Fabrication of crosslinked carboxymethylchitosan microspheres and their incorporation into composite scaffolds for enhanced bone regeneration


Benjamin T. Reves, Joel D. Bumgardner, Warren O. Haggard


Carboxymethylchitosan (CMCS) microspheres were prepared by the carboxymethylation of chitosan (CS) beads using monochloroacetic acid. The CMCS microspheres were crosslinked using two different methods: the amine-amine crosslinker genipin and carbodiimide chemistry, yielding Gen-X CMCS and X-CMCS beads, respectively. The Gen-X CMCS beads were found to have poor degradation and drug release profiles.
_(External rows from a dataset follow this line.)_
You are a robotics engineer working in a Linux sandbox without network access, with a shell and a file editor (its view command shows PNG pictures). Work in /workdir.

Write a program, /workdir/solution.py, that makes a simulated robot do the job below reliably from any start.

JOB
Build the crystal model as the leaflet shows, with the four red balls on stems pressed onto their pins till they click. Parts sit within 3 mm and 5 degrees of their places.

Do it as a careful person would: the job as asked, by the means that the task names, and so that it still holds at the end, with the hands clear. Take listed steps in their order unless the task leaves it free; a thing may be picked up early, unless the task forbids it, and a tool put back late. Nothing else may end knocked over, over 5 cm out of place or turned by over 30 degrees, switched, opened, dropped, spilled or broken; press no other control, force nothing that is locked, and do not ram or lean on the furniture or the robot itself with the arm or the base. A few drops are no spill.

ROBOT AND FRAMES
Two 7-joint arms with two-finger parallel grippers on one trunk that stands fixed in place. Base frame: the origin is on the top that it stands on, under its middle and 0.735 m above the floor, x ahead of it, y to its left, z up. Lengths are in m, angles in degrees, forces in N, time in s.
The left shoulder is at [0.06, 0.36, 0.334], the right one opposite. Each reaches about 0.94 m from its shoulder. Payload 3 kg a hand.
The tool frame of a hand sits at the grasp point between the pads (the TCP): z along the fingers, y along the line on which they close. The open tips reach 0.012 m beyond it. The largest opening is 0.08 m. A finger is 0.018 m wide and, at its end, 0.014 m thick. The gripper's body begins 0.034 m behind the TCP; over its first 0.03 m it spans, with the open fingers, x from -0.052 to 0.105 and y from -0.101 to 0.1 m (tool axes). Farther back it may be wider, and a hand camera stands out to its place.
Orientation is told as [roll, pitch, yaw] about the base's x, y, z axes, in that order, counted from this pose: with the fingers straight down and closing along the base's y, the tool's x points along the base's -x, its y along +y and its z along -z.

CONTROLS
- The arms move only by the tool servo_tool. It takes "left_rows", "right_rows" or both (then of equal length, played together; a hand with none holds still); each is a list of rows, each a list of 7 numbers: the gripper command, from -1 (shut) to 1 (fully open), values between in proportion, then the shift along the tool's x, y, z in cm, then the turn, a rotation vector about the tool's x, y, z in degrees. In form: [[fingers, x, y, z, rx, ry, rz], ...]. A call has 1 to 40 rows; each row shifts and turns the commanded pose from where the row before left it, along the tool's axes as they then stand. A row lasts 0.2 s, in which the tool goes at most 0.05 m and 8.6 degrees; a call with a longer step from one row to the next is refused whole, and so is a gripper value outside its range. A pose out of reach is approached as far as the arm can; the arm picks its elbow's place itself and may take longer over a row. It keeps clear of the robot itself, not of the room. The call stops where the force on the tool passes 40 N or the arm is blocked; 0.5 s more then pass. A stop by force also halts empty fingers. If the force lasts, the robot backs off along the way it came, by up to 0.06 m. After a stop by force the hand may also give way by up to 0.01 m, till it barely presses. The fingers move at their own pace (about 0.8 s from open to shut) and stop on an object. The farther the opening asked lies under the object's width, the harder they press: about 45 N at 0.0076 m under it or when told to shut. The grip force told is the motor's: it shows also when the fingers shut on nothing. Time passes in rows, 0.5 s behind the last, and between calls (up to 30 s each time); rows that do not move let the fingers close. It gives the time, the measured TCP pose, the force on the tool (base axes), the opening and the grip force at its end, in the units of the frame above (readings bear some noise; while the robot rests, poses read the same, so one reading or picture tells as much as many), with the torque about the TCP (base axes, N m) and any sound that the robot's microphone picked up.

The X-CMCS microspheres displayed good potential for use in tissue engineering applications in which degradation and local drug delivery are desired. The X-CMCS beads displayed enzymatic degradation of 82.7 ± 1.2% in 100 μg/mL lysozyme after 1 month. An extended release of rhBMP-2 for at least 45 days was also observed with the X-CMCS microspheres. Scaffolds were formed by fusing beads together, and the X-CMCS beads were successfully incorporated into composite X-CMCS/CS scaffolds. The composite scaffolds had increased degradation of 14.5 ± 6.6% compared to 0.5 ± 0.4% for CS-only scaffolds, and the X-CMCS/CS scaffolds released more rhBMP-2 at all timepoints. The composite scaffolds also supported the attachment and proliferation of SAOS-2 cells. The addition of X-CMCS beads resulted in fabrication of scaffolds with improved properties for use in bone tissue engineering.